Eleven randomized controlled trials were included, with 814 patients, 395 of whom had undergone PBA. The network meta-analysis showed that DCBA at 6 months was significantly more effective than PBA (odds ratio, 0.39; 95% confidence interval, 0.18-0.81) and ranked as the best treatment option, although the difference was not statistically significant compared with cutting balloon angioplasty (odds ratio, 0.65; 95% confidence interval, 0.20-2.12). The differences among the three treatments at 1 year were not statistically significant. Additional conventional pairwise meta-analyses did not find significant differences at 1 year.

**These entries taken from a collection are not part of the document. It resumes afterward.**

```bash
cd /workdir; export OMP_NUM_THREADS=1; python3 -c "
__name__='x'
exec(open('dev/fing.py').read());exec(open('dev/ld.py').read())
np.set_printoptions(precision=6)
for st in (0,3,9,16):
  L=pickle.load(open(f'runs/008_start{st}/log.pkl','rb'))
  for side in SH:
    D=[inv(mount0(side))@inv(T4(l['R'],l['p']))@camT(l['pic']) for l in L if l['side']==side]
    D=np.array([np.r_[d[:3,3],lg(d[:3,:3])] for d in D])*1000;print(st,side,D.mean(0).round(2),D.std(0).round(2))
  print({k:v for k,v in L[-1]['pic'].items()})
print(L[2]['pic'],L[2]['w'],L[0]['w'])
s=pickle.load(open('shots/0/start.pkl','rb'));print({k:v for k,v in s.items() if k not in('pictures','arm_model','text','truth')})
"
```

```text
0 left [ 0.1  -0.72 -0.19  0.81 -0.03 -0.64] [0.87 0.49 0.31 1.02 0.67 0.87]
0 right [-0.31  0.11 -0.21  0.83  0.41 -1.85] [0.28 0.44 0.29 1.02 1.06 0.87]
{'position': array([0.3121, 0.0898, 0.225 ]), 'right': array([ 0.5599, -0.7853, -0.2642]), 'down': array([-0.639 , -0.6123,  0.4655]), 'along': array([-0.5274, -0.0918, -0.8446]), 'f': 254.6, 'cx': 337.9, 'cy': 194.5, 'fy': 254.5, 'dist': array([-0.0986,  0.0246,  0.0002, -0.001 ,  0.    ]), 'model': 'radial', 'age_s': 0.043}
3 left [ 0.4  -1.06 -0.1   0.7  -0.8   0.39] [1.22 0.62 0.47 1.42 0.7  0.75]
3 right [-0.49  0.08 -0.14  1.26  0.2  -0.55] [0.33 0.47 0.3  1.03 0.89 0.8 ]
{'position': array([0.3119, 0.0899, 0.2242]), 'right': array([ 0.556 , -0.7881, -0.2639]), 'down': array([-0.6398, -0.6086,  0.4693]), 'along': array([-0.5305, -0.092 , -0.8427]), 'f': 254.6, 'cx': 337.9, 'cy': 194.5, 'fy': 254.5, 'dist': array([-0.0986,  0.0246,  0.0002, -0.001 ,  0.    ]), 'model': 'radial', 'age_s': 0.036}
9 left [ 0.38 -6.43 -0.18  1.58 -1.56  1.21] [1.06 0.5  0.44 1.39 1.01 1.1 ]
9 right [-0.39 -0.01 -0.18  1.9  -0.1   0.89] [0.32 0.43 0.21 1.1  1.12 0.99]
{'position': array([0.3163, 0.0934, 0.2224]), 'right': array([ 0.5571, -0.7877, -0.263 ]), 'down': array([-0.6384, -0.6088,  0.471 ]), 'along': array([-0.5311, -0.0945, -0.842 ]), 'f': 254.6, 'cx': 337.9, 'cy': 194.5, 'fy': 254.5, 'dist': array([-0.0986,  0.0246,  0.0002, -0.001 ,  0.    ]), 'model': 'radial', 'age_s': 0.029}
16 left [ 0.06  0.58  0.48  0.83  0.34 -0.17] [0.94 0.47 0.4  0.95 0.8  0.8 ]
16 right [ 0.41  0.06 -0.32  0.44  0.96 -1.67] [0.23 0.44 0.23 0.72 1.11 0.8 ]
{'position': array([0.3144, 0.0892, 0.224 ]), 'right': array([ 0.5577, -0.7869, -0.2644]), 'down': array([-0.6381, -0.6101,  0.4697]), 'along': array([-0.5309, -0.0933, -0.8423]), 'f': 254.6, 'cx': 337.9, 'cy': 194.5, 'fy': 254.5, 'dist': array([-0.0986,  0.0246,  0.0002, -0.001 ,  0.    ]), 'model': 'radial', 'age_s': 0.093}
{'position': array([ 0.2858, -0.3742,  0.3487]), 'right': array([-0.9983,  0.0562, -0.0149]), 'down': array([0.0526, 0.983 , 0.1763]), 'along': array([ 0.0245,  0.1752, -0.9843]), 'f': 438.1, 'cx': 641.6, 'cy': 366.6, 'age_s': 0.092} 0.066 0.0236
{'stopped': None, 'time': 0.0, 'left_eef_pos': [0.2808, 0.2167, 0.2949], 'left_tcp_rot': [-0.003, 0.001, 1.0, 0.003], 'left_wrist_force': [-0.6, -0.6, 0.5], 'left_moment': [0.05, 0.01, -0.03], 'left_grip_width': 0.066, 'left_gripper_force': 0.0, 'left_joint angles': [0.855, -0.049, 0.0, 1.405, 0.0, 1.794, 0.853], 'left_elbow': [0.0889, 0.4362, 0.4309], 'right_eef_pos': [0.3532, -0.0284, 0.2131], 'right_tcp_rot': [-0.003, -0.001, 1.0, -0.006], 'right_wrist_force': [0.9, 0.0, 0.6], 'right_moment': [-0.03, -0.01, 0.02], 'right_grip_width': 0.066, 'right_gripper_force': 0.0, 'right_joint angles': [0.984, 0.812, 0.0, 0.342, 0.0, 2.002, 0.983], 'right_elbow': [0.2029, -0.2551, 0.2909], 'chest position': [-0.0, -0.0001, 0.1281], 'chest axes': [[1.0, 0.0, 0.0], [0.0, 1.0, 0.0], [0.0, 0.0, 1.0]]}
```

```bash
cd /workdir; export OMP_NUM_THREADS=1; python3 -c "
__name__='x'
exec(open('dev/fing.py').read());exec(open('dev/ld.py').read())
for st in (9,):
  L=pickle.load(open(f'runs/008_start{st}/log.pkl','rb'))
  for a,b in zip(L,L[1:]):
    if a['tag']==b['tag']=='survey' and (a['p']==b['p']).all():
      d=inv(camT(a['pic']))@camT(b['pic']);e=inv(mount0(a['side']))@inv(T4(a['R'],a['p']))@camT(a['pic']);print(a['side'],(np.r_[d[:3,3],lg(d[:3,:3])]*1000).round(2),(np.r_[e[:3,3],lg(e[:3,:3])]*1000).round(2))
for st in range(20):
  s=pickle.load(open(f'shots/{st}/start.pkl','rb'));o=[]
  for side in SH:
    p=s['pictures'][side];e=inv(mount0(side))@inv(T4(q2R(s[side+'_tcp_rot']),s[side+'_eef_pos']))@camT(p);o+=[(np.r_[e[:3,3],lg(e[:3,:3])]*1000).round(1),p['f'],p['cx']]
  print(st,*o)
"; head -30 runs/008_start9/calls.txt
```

In failing AVFs with outflow stenosis, DCBA was significantly superior to PBA, with improved 6-month failure rates. However the effectiveness of DCBA in the long term deserves further investigation.
我们研究了不同血管内治疗方法对自体动静脉瘘(AVF)流出道静脉狭窄伴功能不良患者的疗效比较。
检索 Medline(通过 PubMed)和 SCOPUS 数据库。我们对评估单纯球囊血管成形术(PBA)、切割球囊血管成形术和药物涂层球囊血管成形术(DCBA)治疗自体 AVF 静脉狭窄疗效的随机对照试验进行了系统评价和网络荟萃分析。排除了中心静脉狭窄的研究。主要观察指标为治疗后 6 个月和 1 年的失败率。
共纳入 11 项随机对照试验,共 814 例患者,其中 395 例接受了 PBA 治疗。网络荟萃分析显示,DCBA 在 6 个月时的疗效明显优于 PBA(比值比,0.39;95%置信区间,0.18-0.81),并且被认为是最佳治疗选择,尽管与切割球囊血管成形术相比,差异无统计学意义(比值比,0.65;95%置信区间,0.20-2.12)。三种治疗方法在 1 年时的差异无统计学意义。进一步的常规两两荟萃分析在 1 年时也未发现显著差异。
在流出道静脉狭窄伴功能不良的自体 AVF 中,DCBA 明显优于 PBA,可降低 6 个月时的失败率。然而,DCBA 的长期疗效仍需进一步研究。